BEVERLY HILLS, Calif. — It’s shaping up to be a busy fall in Springfield. Not only will “The Simpsons” feature the death of a regular character in its Sept. 28 season premiere, but also Homer and family will cross over to “Family Guy,” appearing in that show’s one-hour series premiere (also on Sept. 28). Then in November, an episode of “The Simpsons” will feature a “Futurama” crossover.
“The Simpsons,” already a mainstay in broadcast syndication, gets its first shot at cable syndication when episodes debut on FXX next month. Not bad for a television series entering its 26th season.
Reruns of “The Simpsons” will kick off on FXX with a 12-day marathon of all 552 episodes in chronological order, plus “The Simpsons Movie” (6 p.m. Aug. 29), beginning at 10 a.m. Aug. 21 and concluding at midnight Sept. 1.
After that, “The Simpsons” will air regularly on FXX at multiple times each day along with a weekly eight-episode mini-marathon at 4 p.m. Sunday leading up to the show’s regular 8 p.m. Sunday airing on Fox.
But the bigger deal may be the creation of SimpsonsWorld.com, accessible on the Web and through the authenticated FXNow app and launching in October. FX is still working on deals with cable providers for authentication — Comcast already is signed up, Verizon’s FiOS TV is not yet — that will allow viewers access to every episode 24 hours a day, seven days a week.
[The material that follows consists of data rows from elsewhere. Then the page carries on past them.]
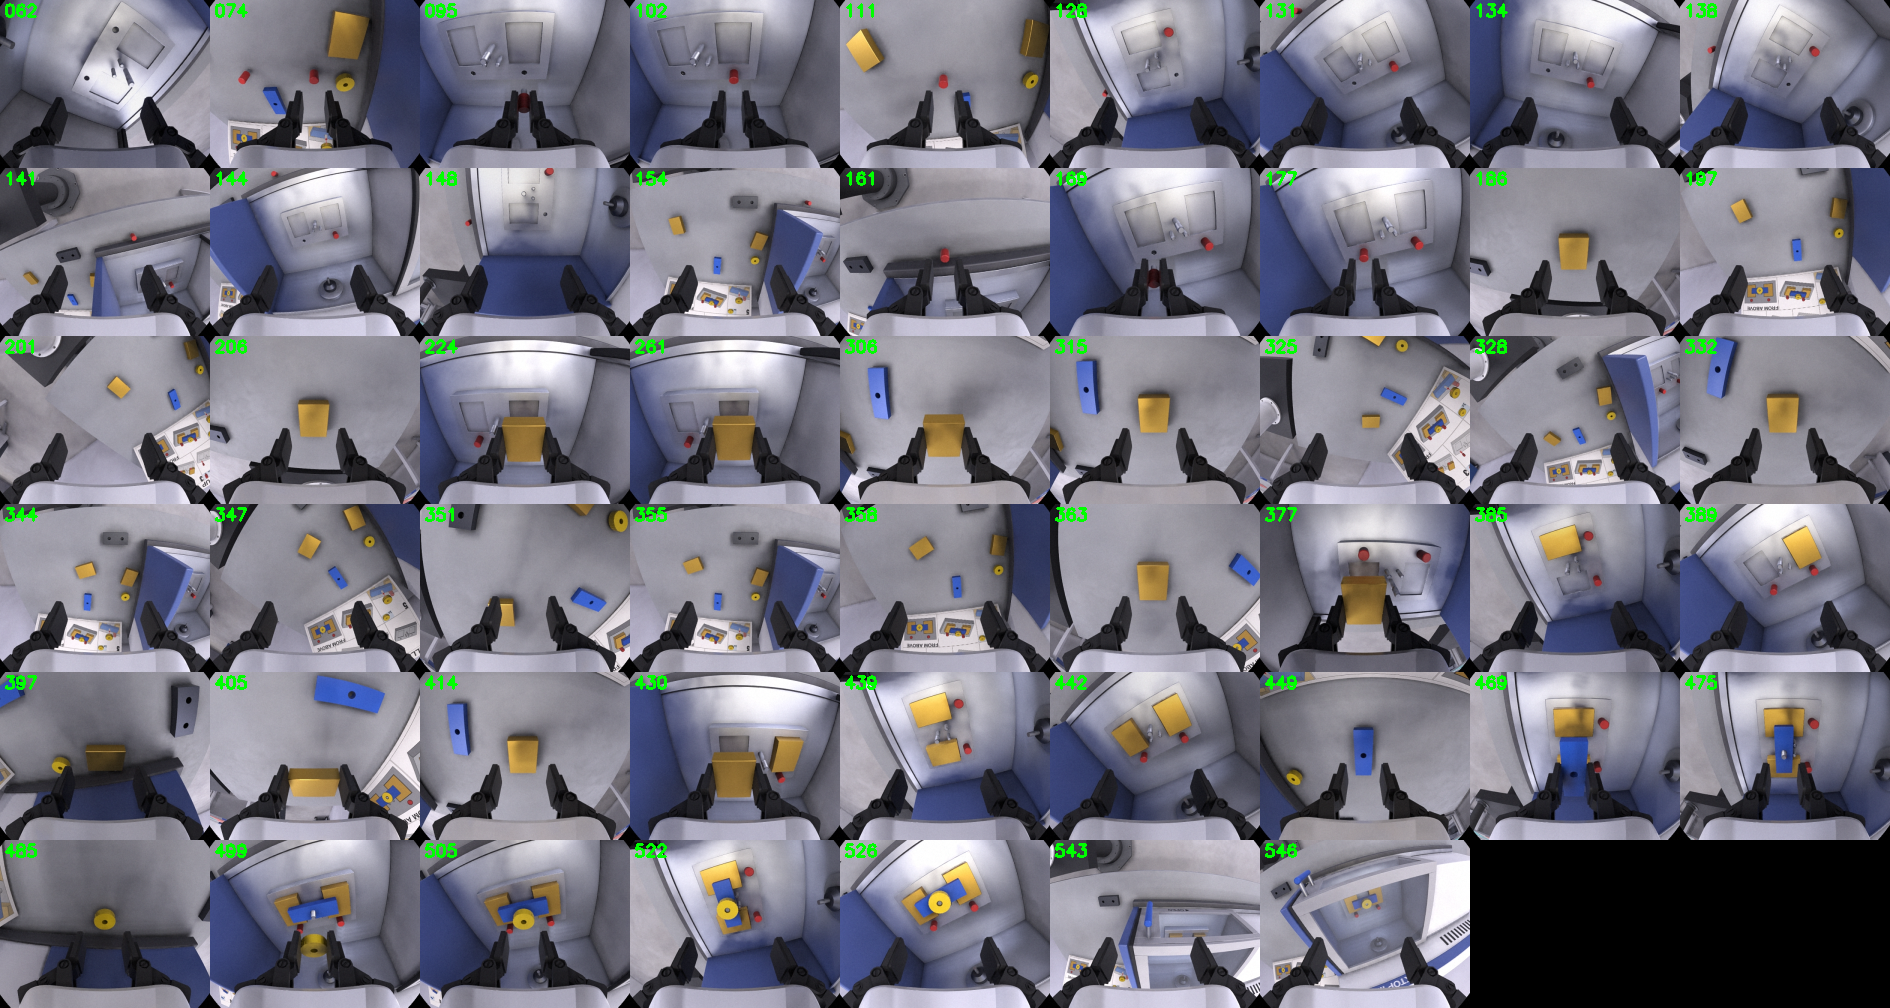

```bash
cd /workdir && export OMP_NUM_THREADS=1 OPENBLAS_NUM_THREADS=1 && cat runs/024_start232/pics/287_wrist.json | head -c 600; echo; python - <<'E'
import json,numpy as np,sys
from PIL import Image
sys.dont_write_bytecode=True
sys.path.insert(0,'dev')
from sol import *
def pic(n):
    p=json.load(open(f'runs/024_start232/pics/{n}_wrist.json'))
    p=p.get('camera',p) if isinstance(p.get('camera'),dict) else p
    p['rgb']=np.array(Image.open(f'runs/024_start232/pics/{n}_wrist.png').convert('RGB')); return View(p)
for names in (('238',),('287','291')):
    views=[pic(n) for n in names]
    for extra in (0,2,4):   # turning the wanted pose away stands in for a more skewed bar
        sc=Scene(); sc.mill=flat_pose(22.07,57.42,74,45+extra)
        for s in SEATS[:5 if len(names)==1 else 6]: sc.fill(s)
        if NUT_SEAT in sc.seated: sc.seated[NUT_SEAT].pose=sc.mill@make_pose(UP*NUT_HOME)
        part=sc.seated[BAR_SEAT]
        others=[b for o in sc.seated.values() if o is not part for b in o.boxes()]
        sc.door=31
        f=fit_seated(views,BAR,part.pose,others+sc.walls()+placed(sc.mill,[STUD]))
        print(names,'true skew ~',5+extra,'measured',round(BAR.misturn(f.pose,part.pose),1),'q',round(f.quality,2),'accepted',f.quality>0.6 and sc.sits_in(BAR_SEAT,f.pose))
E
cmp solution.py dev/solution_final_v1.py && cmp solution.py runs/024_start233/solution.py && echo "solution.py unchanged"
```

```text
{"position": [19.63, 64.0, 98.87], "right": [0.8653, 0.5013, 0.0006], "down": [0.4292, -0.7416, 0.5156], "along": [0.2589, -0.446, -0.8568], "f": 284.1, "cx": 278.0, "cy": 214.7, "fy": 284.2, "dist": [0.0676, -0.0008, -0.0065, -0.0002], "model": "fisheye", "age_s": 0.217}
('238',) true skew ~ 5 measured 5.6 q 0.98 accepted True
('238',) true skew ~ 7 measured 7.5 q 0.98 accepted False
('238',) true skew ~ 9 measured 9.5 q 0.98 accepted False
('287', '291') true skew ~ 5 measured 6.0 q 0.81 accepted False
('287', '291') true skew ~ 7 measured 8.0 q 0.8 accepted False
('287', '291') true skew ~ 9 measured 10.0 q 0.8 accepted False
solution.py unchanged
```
A demo showed the expansive power of the app, which allows access to scripts and exploration of Springfield’s characters, locations and the ability to curate playlists of favorite show clips and quotes.
“Basically with this, I think there’s no reason to do anything else,” said “Simpsons” executive producer Al Jean. “Just do this app 24 hours a day.”
Mr. Jean teased the 26th season premiere on Fox and who the victim might be in the episode titled “Clown in the Dumps.” (Uh-oh, could it be Krusty?)
“One character passes away in the show. The actor who plays the character won an Emmy for that portrayal, and it doesn't mean you couldn't see the flashback with the character in a future episode or a ghost,” Mr. Jean said.
As for the “Family Guy” crossover, it was written by the “Family Guy” writers with the blessing of Mr. Jean and “Simpsons” executive producers Jim Brooks and Matt Groening.
“They have one or two lines out of an hourlong episode that they asked us to tweak,” said “Family Guy” executive producer Rich Appel. “Other than that, they gave us free rein, and the cast was spectacular.”
(The “Family Guy” “Simpsons” episode also includes a cameo from Bob of “Bob’s Burgers.”)
So how much longer can “The Simpsons” go on? At this point Mr. Jean sees no end in sight.
“Well, we didn't get nominated for an Emmy this year,” he said. “As an obsessive compulsive, it was 19 years in a row, and I was, like, why not 24, thinking that for the rest of my life. I would say we've been so lucky to have such a great run. And, you know, I think it's going to go on for a while. The ratings are still good. We still enjoy doing it very much. The cast is still on board. So I don't know. I don't know when it will end.”
The best TV program of 2014, FX‘s “Fargo” miniseries, will get another season.
FX CEO John Landgraf announced writer Noah Hawley will write a new 10-episode “Fargo” miniseries featuring a new cast of characters in a different time period with a new "true crime" story.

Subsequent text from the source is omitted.